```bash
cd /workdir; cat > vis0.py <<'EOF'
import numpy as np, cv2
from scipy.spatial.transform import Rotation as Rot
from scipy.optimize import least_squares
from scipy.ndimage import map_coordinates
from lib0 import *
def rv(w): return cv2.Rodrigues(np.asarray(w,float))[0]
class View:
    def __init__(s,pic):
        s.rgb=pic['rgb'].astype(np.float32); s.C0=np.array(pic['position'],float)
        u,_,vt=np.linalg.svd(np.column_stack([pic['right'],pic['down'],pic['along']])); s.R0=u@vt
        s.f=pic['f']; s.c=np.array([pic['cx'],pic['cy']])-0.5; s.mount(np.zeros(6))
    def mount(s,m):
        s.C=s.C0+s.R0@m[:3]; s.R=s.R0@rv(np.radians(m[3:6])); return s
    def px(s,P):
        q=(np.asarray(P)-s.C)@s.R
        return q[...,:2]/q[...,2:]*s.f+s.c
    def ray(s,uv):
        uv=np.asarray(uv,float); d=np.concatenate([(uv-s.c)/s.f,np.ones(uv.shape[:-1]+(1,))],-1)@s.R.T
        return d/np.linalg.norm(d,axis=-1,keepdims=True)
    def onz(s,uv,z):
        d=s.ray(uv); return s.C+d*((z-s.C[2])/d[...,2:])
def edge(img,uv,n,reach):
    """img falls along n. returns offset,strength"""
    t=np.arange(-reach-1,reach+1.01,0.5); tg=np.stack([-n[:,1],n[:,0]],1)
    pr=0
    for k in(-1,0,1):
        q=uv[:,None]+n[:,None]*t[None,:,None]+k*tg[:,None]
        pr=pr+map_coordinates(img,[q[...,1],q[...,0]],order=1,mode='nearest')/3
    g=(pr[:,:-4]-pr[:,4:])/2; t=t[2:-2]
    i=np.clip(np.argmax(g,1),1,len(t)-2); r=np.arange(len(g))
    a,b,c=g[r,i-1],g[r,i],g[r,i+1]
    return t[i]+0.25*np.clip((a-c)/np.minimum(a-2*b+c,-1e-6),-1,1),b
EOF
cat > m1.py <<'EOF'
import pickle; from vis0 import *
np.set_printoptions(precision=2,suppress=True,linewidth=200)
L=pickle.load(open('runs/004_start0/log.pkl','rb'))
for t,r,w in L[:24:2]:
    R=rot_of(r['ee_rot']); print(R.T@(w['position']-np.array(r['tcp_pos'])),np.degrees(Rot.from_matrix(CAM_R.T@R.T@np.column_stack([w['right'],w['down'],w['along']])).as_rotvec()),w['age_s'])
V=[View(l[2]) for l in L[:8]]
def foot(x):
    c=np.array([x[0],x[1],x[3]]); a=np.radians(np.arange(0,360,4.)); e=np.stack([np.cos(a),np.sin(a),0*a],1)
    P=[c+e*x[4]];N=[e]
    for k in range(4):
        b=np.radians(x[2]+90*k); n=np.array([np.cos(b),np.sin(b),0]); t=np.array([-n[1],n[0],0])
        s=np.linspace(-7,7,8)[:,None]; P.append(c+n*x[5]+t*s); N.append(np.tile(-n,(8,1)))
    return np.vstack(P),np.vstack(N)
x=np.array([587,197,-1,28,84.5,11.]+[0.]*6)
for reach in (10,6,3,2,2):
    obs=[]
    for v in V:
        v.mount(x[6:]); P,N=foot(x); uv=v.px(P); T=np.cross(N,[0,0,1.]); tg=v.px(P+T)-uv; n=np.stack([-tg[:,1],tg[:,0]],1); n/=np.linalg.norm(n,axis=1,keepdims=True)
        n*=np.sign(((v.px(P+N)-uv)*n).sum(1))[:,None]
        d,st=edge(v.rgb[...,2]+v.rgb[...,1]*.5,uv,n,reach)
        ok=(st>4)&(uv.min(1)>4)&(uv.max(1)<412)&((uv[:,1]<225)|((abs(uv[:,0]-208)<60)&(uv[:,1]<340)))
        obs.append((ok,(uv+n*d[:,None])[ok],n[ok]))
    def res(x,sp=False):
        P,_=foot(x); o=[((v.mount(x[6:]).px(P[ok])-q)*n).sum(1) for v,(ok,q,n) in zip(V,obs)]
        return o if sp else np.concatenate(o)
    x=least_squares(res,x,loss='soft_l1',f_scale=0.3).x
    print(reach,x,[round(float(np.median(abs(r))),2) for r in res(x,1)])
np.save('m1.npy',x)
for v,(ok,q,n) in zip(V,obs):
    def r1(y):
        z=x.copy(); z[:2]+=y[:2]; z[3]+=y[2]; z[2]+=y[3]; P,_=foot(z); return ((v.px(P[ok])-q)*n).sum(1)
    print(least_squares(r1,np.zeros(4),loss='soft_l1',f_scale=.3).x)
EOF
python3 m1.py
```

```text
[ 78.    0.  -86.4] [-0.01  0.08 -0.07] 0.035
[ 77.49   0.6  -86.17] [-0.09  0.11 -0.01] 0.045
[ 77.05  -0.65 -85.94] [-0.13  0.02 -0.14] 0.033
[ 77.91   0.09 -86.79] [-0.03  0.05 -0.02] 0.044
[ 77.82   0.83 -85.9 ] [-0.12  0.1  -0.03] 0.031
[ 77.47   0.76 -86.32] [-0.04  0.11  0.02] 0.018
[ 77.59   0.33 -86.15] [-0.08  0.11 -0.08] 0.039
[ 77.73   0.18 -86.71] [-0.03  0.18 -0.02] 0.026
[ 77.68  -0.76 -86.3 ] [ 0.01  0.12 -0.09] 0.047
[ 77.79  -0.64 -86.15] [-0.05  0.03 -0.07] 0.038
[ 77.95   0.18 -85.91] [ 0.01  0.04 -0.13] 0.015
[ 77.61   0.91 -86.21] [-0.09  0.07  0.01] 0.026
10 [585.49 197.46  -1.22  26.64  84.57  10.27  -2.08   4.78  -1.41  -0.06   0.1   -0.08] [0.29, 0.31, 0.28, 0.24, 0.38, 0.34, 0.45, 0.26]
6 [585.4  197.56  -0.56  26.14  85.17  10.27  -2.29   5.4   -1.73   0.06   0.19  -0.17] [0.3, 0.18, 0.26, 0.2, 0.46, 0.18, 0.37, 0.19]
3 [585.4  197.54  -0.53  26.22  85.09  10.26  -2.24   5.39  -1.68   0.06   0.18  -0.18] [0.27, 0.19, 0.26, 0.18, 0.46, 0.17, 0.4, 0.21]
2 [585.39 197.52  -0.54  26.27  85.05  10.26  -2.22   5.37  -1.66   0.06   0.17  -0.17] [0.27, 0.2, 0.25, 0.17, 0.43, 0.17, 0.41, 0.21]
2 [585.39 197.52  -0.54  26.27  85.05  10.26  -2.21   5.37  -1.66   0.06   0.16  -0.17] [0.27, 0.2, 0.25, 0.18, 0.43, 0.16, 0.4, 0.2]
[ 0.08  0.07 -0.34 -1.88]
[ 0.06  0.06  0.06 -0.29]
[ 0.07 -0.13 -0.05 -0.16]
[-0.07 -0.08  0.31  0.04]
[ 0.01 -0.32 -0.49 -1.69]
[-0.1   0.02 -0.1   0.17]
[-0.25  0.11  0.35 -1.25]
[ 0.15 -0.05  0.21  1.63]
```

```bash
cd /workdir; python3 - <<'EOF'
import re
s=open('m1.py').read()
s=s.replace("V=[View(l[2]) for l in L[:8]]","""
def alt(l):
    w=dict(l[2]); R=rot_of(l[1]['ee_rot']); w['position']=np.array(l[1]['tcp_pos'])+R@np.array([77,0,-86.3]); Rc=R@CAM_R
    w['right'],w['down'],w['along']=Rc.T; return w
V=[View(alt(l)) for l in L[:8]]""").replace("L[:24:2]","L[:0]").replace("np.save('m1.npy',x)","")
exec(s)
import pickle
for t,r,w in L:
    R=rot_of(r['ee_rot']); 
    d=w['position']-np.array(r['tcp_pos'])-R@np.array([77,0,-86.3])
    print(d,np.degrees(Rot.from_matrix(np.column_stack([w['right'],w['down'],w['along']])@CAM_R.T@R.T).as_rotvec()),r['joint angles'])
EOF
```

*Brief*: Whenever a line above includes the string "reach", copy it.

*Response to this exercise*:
def edge(img,uv,n,reach):
    t=np.arange(-reach-1,reach+1.01,0.5); tg=np.stack([-n[:,1],n[:,0]],1)
for reach in (10,6,3,2,2):
        d,st=edge(v.rgb[...,2]+v.rgb[...,1]*.5,uv,n,reach)
    print(reach,x,[round(float(np.median(abs(r))),2) for r in res(x,1)])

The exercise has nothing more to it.